Understanding the surface chemistry of long term environmentally transformed nanomaterials for regulatory assessment

Abstract

Environmental conditions significantly influence nanomaterial behaviour and physico-chemical transformations. Surface coatings initially enhance stability but degrade under environmental conditions, exposing nanomaterial cores and increasing transformation rates. These environmental transformations will impact nanomaterial bioavailability and ecotoxicity, with smaller particles and ionic species posing heightened toxicity to aquatic organisms, while larger agglomerates settle into sediments, posing risks to benthic ecosystems. The chronic environmental transformations of silver and titanium dioxide nanomaterials with different surface coatings over four years in diverse synthetic aquatic environments designed to mimic natural conditions are investigated.

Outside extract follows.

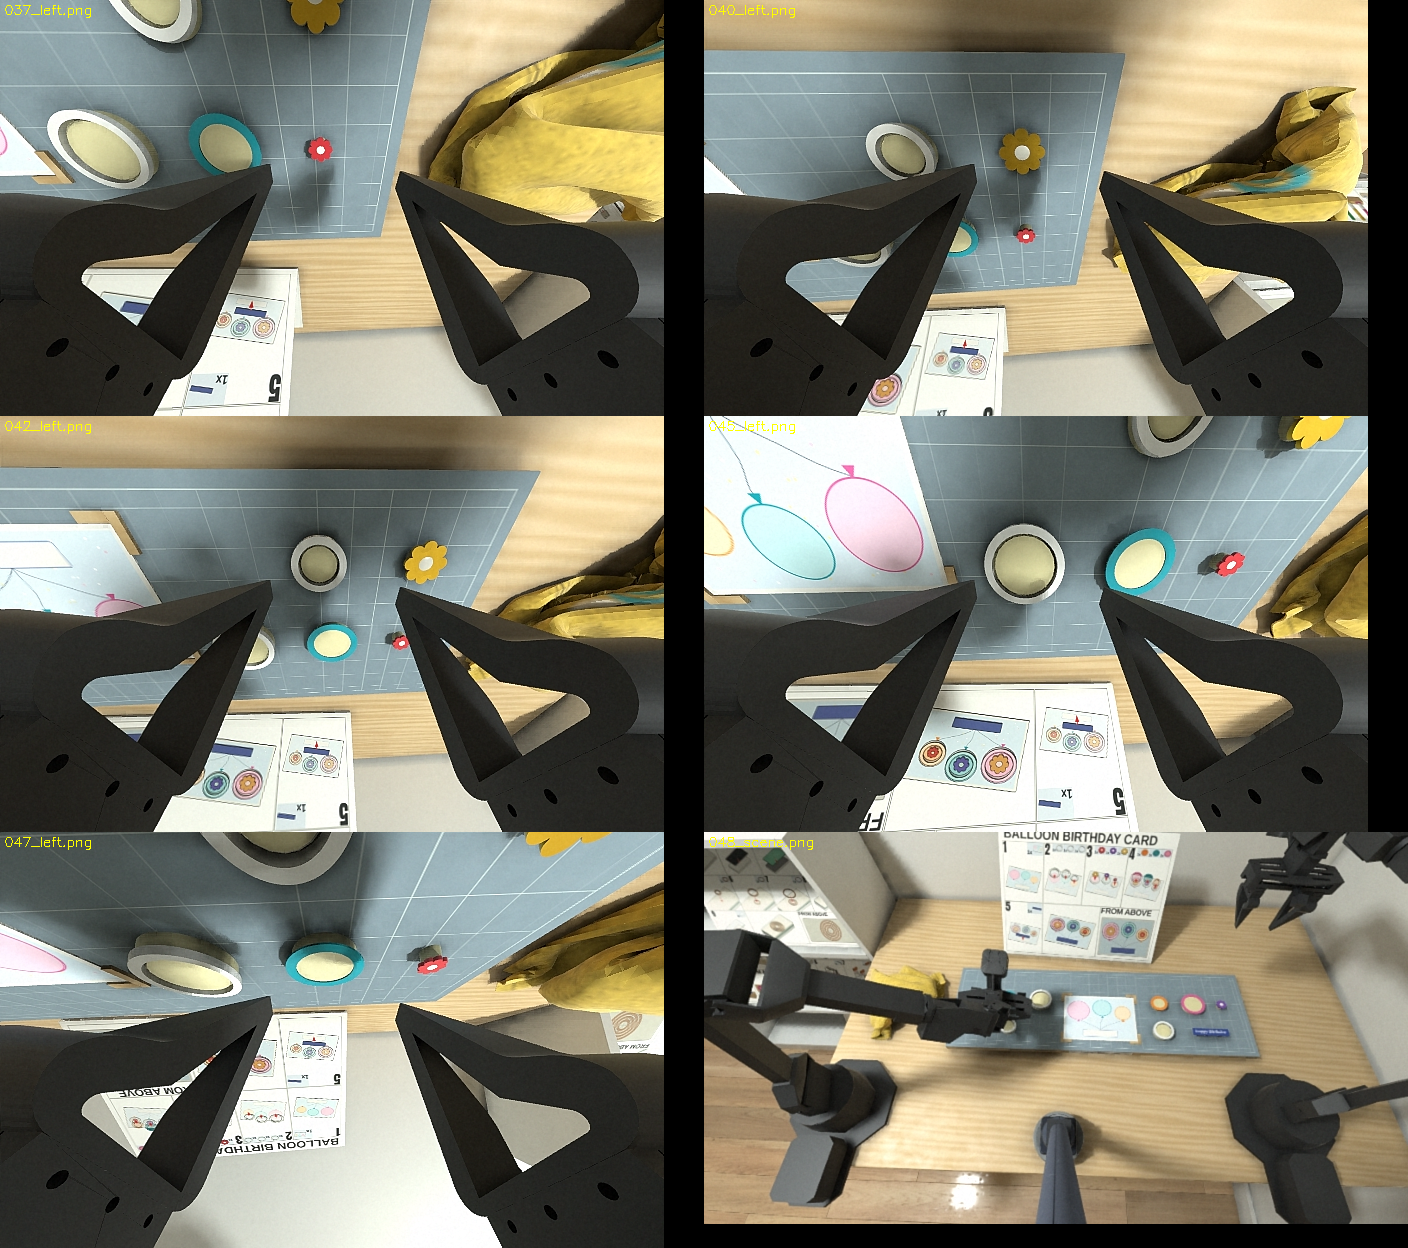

These conditions include a high-hardness salt only OECD-test medium (HH combo), and two synthetic waters representing low-alkalinity (class I) and high-alkalinity (class V) conditions, reflecting regional chemistries of areas such as Norway, the Alps, southern UK, and parts of southern Europe. A suite of analytical techniques, including dynamic light scattering, single particle inductively coupled plasma mass spectrometry, transmission electron microscopy, and X-ray photoelectron spectroscopy, were employed to assess morphological and physicochemical transformations of the nanomaterials over time. This study underscores the importance of incorporating nanomaterial ageing and environmental transformation studies into regulatory frameworks to capture the dynamic lifecycle behaviours of nanomaterials and their evolving physico-chemical characteristics and consequent toxicity. Recommendations include mandating environmental testing under diverse conditions to simulate real-world scenarios, assessing coating stability, and adopting tiered risk assessment approaches. These findings provide crucial data for regulators to develop guidelines that reflect the dynamic nature of nanomaterials, enhancing our understanding of their long-term environmental persistence, mobility, and ecological impacts.